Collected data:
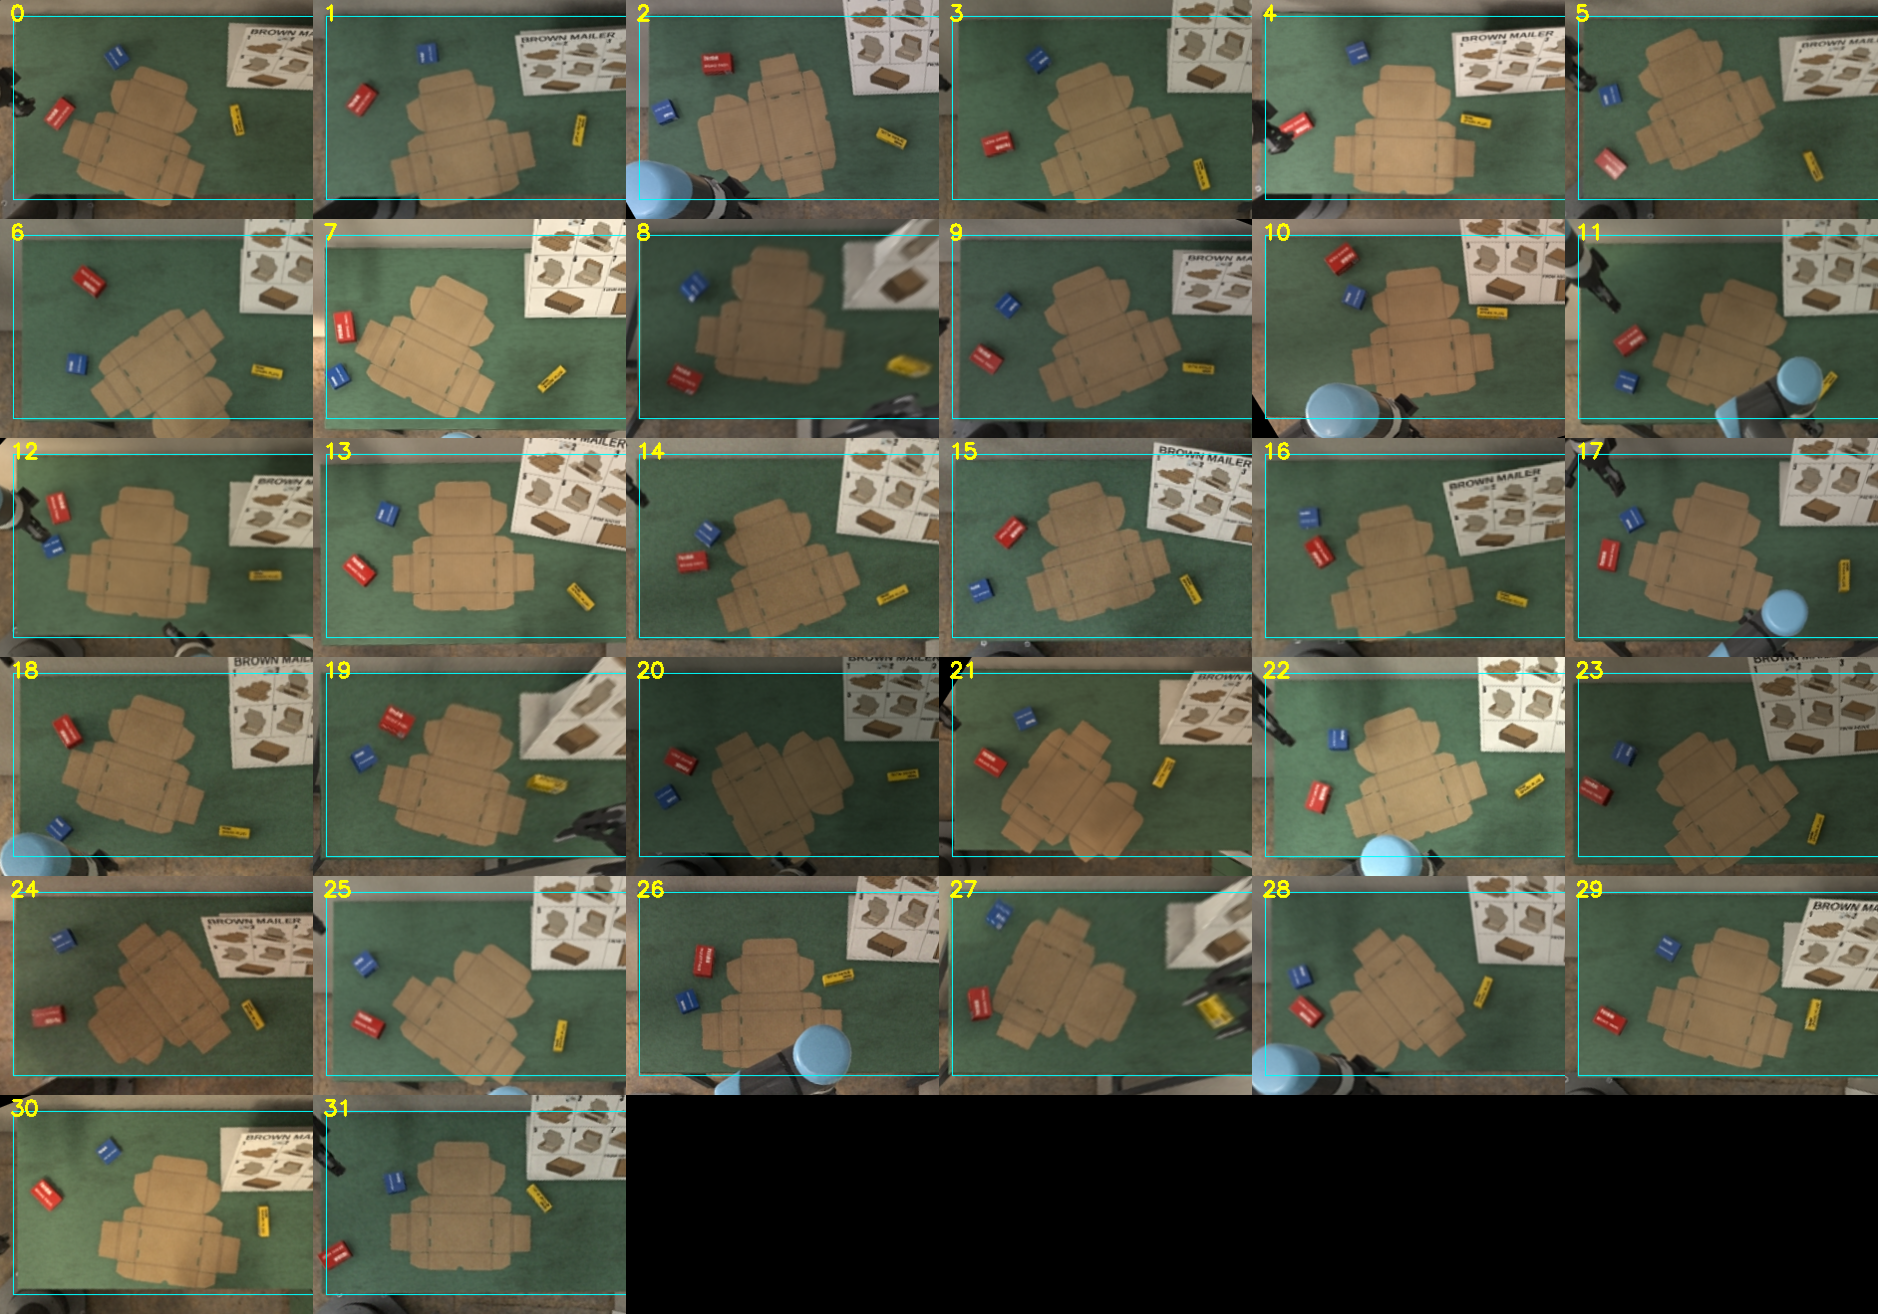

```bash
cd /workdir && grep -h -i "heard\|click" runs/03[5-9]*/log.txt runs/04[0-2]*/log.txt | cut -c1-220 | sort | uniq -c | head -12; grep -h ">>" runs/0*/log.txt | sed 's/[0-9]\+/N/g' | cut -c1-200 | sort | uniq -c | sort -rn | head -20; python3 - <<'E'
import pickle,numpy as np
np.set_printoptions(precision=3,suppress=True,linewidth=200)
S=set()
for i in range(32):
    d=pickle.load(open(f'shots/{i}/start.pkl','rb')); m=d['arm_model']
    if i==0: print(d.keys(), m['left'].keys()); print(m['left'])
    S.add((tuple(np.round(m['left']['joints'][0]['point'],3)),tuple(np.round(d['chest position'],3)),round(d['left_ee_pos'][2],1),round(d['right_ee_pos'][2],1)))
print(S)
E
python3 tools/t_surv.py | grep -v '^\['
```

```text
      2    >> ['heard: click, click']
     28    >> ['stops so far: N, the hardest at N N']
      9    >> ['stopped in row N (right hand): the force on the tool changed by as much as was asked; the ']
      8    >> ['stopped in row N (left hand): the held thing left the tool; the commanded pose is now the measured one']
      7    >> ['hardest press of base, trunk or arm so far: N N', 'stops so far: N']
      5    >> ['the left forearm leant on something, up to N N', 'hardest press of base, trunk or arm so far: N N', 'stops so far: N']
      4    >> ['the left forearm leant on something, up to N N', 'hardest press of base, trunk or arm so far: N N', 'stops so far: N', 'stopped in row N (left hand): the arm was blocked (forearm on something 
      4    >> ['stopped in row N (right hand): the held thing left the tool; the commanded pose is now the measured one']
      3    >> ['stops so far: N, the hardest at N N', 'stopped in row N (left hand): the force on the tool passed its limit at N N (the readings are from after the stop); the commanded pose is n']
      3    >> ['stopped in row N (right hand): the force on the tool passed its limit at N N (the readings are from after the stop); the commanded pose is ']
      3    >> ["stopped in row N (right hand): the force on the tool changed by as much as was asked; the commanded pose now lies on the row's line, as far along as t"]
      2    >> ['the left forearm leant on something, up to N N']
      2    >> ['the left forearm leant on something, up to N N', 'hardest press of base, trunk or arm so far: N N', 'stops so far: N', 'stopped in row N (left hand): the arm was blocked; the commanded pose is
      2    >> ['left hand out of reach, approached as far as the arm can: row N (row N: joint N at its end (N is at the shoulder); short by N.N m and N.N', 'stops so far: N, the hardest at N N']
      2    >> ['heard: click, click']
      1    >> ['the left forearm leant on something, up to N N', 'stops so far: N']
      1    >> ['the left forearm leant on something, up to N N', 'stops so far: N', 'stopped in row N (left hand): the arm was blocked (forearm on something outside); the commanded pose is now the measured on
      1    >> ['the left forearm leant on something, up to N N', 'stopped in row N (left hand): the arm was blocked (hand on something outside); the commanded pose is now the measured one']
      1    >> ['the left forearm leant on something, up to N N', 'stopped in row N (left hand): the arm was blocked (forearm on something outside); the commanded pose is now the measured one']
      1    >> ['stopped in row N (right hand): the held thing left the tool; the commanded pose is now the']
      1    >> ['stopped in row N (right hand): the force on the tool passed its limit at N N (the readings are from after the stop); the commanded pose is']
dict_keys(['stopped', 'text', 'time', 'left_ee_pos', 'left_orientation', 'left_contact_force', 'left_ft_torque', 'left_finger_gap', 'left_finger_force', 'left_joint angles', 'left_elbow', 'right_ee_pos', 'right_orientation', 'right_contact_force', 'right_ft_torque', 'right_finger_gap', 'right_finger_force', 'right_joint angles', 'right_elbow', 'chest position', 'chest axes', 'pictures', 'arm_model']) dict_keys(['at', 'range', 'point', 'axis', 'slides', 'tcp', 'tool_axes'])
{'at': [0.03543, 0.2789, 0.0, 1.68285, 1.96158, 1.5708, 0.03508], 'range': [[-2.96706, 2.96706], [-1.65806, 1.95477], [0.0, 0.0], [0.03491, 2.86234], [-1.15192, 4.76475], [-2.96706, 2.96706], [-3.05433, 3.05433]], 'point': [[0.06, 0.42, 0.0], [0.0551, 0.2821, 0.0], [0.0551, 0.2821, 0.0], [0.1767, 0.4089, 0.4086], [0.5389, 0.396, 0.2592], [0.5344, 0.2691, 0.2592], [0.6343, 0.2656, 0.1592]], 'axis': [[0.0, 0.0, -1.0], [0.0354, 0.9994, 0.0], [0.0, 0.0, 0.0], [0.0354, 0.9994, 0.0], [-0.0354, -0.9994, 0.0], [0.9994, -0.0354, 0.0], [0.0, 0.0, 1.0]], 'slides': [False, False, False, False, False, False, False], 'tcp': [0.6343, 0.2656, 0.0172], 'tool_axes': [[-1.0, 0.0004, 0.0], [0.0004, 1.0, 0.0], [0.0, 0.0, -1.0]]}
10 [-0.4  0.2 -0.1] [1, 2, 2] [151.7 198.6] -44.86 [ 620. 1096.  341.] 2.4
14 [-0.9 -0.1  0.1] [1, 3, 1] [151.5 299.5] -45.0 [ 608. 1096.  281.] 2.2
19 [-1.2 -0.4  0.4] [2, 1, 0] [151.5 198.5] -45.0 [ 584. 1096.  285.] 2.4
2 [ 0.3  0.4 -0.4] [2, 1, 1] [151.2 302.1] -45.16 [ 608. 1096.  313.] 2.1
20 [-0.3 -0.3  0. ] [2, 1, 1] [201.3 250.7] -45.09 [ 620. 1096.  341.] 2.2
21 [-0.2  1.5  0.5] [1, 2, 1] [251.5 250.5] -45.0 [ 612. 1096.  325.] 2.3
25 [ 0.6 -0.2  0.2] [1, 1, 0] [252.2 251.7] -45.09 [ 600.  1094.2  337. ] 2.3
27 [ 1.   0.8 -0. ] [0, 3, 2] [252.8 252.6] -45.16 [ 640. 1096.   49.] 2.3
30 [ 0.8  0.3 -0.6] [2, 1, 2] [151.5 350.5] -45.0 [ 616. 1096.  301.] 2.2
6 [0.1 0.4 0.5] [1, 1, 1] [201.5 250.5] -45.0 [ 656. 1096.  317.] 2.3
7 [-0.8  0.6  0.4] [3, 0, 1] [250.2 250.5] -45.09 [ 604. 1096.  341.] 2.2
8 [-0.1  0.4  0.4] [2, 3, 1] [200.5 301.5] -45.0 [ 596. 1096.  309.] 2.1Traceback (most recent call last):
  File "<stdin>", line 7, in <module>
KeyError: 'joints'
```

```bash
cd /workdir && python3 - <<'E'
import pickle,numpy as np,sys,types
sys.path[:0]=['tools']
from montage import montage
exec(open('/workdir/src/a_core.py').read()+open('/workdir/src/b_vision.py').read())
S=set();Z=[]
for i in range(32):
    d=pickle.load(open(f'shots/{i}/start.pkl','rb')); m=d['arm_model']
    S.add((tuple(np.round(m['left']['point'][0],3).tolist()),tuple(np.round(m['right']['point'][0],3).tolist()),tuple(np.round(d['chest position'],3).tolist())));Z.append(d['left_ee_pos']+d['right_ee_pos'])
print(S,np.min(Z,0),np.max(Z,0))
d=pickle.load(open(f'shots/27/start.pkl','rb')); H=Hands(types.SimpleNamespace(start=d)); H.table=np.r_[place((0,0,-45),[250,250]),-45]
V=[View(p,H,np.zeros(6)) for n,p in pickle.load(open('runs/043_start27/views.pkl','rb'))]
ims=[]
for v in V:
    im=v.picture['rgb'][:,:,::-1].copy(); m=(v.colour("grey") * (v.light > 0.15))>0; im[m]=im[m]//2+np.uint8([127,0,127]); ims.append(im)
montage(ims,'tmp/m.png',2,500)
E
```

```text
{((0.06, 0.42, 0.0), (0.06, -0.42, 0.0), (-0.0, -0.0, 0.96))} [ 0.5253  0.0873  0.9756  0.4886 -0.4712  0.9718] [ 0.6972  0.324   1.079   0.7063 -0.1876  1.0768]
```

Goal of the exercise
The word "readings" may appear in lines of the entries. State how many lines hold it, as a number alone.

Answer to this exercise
3